The War on Terror comes home
The militarisation of the police that has shocked so many Americans is the inevitable consequence of the so-called War on Terror corroding civil liberties at home. James Madison, one of the Founding Fathers of the US state in the eighteenth century, warned his successors that excessive emphasis on empire-building is the ‘graveyard of republics…a standing military force, with an overgrown Executive, will not long be safe companions to liberty.’
The downscaling of US military involvement in Afghanistan and Iraq (until the rise of ISIS,that is) has induced the Pentagon to transfer $4 billion of hardware to local authorities, including armoured personnel carriers, night-vision goggles, high velocity rifles and drone technology. Events in Ferguson have demonstrated that for many US police departments the temptation to deploy these resources is too good to miss. The Boston Lockdown of last year was the precursor of the militarisation and trampling of constitutional rights we have seen in Ferguson.

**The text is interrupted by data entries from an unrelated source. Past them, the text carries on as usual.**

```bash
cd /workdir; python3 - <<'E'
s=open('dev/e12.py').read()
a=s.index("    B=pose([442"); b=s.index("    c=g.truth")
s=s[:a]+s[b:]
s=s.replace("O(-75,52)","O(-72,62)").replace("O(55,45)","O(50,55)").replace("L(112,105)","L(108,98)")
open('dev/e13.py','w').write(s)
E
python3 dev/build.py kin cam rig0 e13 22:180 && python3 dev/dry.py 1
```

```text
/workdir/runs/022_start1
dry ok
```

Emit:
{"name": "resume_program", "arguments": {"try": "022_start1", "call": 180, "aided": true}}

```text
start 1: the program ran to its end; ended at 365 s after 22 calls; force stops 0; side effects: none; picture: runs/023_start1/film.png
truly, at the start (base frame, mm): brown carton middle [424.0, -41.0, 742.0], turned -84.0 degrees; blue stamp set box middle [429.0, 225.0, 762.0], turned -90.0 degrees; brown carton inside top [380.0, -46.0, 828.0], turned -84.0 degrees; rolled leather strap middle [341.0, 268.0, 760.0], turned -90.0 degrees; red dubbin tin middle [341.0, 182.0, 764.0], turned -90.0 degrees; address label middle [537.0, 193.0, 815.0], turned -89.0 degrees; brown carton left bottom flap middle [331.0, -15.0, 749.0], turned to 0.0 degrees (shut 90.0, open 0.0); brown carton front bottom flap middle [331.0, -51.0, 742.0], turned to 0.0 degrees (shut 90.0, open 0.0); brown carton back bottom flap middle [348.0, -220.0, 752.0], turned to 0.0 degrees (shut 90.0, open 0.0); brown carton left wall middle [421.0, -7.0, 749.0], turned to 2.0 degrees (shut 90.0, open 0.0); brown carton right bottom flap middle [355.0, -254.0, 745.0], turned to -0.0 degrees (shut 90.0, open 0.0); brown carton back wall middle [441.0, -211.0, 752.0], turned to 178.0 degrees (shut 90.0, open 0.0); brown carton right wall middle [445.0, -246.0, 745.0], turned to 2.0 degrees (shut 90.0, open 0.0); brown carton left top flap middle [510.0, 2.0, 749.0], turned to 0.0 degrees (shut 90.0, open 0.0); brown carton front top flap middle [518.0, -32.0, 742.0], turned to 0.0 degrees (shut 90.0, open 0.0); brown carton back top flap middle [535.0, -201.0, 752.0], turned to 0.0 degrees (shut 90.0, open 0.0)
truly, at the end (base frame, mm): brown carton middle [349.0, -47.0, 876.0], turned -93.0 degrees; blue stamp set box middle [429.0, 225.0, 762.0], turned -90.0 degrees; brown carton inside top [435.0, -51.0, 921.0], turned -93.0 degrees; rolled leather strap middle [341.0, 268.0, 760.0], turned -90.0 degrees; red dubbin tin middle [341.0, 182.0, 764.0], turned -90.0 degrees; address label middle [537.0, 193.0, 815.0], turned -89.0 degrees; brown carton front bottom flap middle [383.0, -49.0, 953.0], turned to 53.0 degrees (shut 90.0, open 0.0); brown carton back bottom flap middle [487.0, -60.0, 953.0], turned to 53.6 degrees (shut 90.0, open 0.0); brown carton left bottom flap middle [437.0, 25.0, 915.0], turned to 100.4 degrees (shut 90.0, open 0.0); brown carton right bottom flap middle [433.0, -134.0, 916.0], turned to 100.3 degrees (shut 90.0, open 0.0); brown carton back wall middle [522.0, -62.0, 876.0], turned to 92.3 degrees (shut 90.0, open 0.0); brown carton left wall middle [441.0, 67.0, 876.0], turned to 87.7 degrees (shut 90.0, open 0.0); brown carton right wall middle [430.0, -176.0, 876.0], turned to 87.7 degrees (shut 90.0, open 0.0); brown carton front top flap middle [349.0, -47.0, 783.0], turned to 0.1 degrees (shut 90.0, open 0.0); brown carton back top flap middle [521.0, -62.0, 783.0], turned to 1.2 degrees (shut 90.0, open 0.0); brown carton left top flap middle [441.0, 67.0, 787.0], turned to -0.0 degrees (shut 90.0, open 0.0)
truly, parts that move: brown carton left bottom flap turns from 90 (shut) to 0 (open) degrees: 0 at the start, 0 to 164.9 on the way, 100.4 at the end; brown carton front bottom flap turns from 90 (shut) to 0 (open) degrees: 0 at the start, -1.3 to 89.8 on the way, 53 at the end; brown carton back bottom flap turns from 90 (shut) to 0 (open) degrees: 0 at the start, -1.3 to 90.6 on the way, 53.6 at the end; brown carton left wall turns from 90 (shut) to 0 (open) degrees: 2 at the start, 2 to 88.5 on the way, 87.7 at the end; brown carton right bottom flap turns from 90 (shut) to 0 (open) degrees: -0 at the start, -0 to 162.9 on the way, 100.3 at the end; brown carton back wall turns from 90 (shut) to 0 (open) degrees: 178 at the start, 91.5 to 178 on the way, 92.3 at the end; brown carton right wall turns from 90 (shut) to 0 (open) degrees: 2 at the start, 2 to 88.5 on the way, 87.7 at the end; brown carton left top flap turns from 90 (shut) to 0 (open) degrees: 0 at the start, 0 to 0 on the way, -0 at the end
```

Radley Balko’s new study, Rise of the Warrior Cop, has put the spotlight on this post 9/11 militarised force. He writes:
‘This is how the country that gave the world the First Amendment now handles protest.There’s a disquieting ease now with which authorities are willing to crush dissent—andat the very sorts of events where the right to dissent is the entire purpose of protecting free speech—that is, events where influential policymakers meet to make high-level decisions with far-reaching consequences. In fact, the more important the policymakers and the more consequential the decisions they’ll be making, the more likely it is that police will use more force to keep protesters as far away as possible.’
The New Jim Crow
The militarisation of the police ties in with at what some commentators have called the rise of the prison industrial complex in the US. According to pressure group California Prison Focus, ‘no other society inhuman history has imprisoned so many of its own citizens.’
Non-white Americans make up less than a fourth of the population but fill up about 60% of its prison cells. The myth of post-racial America is also exploded by the damning statistic that black Americans are today seven times more likely to be incarcerated than whites; during the height of the Jim Crow era of official segregation that figure was four times more likely.
Michelle Alexander, in her influential book, The New Jim Crow, argues the US ruling class has utilised racism in three ways since its rise to power in the 1770s.
For most of the nineteenth century, undisguised slavery was used to literally and socially shackle the black minority. When that became politically impossible after the Civil War in the 1860s, segregation was constructed as a means of suppressing black rights with the presentational veneer of the slogan ‘separate but equal’. Following the civil rights militancy of the 1960s, the elite has now utilised ‘criminalisation’ as the device to stigmatise African Americans. Young black males are only half-joking when they warn each other about the perils of ‘driving while black’. The tragic death of Michael Brown this year-and Trayvon Martin last year-are unfortunately only the most high profile examples of this ruling class strategy in action. Four other unarmed black males have been murdered by police this summer.
Ferguson is quiet for now but it is only a matter of time before another US city explodes with rage against the racist machine.